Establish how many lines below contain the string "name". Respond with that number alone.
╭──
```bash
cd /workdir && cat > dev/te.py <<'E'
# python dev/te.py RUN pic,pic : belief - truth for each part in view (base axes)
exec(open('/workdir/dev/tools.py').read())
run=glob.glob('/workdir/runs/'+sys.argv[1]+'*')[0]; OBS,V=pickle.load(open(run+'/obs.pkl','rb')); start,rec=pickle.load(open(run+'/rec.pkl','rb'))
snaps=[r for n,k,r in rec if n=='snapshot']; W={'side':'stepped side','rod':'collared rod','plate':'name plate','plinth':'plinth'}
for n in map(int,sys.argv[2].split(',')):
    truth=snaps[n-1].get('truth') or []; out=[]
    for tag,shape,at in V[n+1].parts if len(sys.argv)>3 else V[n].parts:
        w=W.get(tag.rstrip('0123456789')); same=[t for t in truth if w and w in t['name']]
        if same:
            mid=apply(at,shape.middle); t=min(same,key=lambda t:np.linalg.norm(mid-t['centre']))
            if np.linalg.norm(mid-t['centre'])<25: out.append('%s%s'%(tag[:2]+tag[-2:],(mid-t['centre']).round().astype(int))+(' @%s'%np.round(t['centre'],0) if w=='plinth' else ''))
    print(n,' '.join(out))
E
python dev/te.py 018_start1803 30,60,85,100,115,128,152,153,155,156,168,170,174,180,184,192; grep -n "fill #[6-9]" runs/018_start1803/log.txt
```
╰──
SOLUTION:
2